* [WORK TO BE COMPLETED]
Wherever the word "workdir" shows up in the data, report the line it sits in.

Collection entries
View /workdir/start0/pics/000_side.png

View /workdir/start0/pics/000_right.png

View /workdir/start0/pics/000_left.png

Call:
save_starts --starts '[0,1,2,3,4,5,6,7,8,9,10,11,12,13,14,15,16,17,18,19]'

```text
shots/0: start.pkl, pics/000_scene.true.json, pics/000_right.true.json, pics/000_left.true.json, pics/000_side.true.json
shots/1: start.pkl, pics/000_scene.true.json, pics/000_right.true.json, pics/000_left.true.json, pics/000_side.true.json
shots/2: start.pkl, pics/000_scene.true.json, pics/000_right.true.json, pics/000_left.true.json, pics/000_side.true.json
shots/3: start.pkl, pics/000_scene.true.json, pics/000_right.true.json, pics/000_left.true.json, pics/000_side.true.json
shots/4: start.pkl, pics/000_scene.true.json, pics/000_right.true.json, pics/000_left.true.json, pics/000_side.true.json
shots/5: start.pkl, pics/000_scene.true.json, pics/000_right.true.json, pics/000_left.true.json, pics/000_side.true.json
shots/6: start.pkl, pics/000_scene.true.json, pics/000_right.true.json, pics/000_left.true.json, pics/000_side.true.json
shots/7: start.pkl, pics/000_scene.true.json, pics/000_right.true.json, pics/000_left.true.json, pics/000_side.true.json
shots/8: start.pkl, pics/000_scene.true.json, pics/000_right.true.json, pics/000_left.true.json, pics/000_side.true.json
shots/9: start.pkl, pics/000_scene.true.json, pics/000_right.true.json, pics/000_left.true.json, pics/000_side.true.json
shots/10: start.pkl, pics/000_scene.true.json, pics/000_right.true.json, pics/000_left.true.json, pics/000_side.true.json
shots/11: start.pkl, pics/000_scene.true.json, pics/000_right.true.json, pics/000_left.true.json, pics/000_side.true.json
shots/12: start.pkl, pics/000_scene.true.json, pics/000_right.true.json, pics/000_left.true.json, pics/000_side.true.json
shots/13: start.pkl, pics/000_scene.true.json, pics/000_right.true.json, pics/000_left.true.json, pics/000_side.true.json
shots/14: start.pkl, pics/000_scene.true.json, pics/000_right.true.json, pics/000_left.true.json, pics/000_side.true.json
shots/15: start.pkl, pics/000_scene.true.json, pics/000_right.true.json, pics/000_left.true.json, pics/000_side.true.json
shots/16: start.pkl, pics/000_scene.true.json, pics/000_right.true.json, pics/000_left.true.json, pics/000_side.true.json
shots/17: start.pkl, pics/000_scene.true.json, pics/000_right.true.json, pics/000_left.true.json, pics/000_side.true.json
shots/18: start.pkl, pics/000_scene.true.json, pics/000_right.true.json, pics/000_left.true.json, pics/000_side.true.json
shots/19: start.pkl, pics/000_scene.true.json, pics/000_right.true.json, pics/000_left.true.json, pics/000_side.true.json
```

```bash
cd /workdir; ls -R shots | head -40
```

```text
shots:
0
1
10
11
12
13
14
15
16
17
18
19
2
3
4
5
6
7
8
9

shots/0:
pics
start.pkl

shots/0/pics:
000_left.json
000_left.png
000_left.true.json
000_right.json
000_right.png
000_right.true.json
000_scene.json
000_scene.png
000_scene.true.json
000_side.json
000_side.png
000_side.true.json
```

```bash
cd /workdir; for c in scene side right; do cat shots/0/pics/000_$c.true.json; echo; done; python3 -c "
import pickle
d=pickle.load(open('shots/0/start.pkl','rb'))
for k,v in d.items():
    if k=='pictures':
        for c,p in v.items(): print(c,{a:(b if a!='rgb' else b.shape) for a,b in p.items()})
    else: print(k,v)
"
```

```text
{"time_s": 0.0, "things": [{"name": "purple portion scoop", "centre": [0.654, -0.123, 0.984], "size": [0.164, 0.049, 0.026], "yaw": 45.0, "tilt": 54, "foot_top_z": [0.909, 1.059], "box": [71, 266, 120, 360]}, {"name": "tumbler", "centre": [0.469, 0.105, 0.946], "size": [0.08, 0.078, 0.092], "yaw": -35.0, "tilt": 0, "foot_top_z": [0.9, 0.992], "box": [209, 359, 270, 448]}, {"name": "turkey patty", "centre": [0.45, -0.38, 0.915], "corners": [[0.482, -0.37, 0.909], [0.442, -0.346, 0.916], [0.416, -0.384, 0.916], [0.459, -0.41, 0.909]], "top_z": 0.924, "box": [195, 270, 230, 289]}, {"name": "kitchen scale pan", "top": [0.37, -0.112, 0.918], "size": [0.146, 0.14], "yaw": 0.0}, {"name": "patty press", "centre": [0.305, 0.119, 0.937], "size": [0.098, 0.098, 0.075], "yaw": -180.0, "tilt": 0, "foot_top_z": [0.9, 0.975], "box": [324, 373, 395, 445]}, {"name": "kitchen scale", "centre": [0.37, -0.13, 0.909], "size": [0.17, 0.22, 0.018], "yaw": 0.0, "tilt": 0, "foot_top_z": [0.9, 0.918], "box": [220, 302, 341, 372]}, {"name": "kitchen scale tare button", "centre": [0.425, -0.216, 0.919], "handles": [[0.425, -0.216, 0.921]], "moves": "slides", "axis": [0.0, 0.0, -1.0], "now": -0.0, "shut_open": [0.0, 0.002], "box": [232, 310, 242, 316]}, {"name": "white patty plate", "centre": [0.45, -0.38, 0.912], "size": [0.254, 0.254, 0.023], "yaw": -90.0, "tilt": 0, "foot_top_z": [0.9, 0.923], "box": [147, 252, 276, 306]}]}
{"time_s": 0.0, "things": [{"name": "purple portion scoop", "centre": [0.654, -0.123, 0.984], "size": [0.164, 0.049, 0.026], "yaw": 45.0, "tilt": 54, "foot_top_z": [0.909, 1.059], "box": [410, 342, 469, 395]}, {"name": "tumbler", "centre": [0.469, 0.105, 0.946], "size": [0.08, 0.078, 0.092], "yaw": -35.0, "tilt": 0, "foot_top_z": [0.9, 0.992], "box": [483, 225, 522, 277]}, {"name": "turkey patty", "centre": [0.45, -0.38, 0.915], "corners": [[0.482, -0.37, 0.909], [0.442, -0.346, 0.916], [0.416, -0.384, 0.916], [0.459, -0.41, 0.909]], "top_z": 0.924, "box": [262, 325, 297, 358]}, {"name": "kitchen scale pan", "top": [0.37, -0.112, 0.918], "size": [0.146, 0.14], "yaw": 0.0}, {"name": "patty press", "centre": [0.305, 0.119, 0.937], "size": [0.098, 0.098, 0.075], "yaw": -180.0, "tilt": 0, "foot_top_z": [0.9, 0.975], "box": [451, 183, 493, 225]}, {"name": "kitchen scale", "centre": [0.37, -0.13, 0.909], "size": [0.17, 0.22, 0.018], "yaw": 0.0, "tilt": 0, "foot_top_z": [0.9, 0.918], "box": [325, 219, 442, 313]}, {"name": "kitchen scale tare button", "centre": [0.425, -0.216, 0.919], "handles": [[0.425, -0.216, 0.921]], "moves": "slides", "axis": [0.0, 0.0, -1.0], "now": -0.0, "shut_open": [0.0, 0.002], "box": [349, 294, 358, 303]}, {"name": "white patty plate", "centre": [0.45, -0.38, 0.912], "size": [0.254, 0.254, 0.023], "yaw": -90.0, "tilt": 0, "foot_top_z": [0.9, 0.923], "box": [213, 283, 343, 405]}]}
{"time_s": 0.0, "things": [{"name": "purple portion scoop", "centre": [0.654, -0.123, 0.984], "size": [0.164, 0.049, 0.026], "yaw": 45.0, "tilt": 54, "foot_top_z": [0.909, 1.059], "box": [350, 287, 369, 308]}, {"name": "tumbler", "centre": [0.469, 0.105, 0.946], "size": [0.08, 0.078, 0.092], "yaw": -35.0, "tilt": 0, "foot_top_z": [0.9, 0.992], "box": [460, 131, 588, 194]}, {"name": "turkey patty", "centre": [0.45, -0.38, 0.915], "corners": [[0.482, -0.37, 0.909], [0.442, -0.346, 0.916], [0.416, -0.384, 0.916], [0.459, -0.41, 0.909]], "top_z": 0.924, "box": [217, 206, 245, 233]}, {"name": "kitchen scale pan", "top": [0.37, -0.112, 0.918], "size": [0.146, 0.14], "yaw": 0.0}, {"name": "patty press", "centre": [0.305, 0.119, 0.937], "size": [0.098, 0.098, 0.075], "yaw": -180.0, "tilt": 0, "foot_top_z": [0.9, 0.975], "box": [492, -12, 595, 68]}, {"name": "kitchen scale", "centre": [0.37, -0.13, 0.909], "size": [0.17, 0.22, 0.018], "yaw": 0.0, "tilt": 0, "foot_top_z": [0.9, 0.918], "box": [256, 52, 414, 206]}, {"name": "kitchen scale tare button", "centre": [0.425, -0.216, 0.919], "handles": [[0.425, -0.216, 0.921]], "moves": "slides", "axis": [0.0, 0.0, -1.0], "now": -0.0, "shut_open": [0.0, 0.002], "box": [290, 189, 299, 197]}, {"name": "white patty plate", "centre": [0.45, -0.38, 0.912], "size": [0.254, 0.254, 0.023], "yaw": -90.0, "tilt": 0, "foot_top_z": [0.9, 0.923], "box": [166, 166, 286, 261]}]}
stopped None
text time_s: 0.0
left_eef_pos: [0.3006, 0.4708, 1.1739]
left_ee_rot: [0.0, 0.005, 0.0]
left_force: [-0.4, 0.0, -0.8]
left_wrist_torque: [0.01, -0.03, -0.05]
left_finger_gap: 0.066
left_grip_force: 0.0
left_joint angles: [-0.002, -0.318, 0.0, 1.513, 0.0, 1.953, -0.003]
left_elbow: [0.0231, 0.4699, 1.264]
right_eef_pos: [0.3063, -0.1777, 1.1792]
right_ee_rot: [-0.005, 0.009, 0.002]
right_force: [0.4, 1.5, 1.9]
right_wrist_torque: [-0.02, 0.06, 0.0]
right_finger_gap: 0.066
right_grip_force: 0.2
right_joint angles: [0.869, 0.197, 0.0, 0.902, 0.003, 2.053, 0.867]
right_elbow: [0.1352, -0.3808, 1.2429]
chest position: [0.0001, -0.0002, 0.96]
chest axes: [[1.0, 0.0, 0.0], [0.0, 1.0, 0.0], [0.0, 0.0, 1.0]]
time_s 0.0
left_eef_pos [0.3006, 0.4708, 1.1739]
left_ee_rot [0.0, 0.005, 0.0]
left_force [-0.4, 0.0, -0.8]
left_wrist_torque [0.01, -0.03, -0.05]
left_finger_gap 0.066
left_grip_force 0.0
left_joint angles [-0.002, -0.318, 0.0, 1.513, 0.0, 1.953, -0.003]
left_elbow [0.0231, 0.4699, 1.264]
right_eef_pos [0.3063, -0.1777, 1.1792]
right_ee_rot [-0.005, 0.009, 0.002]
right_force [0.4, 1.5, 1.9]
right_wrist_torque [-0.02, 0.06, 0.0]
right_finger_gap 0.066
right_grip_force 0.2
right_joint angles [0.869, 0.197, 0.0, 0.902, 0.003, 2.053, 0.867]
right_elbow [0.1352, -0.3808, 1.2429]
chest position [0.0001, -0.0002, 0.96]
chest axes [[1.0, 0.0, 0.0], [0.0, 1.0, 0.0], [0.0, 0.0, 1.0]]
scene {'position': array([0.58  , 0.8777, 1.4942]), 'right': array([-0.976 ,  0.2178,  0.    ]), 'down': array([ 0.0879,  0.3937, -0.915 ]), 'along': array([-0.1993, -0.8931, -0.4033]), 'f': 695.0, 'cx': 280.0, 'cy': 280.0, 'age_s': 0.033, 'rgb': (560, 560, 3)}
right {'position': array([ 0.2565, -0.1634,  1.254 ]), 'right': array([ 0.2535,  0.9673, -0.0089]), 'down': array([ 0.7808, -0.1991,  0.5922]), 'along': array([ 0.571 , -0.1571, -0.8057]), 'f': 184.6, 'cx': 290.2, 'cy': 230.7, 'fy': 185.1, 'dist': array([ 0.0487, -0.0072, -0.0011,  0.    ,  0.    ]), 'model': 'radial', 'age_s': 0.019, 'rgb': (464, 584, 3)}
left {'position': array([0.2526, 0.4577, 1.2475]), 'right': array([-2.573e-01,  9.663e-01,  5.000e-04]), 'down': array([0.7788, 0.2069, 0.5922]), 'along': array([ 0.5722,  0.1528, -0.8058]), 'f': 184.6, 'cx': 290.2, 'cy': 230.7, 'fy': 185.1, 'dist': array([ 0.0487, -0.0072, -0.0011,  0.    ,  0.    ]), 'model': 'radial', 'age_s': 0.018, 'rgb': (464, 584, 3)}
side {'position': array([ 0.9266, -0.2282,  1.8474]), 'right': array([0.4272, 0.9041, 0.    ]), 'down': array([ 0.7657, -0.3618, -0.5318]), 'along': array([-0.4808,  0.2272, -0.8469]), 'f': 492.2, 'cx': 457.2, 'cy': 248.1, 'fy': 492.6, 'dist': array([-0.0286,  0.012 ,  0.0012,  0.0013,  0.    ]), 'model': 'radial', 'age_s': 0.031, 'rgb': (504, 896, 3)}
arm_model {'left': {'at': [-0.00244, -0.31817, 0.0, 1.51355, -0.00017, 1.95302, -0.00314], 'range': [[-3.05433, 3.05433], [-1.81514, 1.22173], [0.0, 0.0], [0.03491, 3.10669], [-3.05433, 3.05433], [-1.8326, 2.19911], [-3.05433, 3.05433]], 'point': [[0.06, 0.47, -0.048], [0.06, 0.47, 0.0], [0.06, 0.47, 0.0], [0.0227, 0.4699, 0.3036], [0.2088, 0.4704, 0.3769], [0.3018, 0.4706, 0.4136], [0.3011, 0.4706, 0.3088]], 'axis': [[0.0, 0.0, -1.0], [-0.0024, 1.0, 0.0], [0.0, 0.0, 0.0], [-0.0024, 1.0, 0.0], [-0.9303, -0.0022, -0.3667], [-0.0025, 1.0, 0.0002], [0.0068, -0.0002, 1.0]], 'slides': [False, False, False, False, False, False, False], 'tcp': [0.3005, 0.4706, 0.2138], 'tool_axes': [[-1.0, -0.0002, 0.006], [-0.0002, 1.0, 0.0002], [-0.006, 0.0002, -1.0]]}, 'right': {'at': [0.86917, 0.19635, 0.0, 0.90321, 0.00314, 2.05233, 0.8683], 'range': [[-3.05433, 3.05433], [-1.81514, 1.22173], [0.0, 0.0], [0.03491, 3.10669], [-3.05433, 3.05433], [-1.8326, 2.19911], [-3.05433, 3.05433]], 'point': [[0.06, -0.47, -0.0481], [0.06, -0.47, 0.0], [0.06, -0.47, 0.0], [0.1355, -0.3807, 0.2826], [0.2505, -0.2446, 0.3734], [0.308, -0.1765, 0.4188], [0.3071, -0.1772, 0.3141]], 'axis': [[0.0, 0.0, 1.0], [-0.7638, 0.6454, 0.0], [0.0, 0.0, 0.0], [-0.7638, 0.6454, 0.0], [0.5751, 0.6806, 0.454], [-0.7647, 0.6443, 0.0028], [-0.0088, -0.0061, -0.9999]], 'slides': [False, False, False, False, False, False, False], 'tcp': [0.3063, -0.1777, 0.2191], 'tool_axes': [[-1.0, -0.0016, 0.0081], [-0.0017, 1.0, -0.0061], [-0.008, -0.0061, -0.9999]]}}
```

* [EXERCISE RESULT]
View /workdir/start0/pics/000_side.png
View /workdir/start0/pics/000_right.png
View /workdir/start0/pics/000_left.png
cd /workdir; ls -R shots | head -40
cd /workdir; for c in scene side right; do cat shots/0/pics/000_$c.true.json; echo; done; python3 -c "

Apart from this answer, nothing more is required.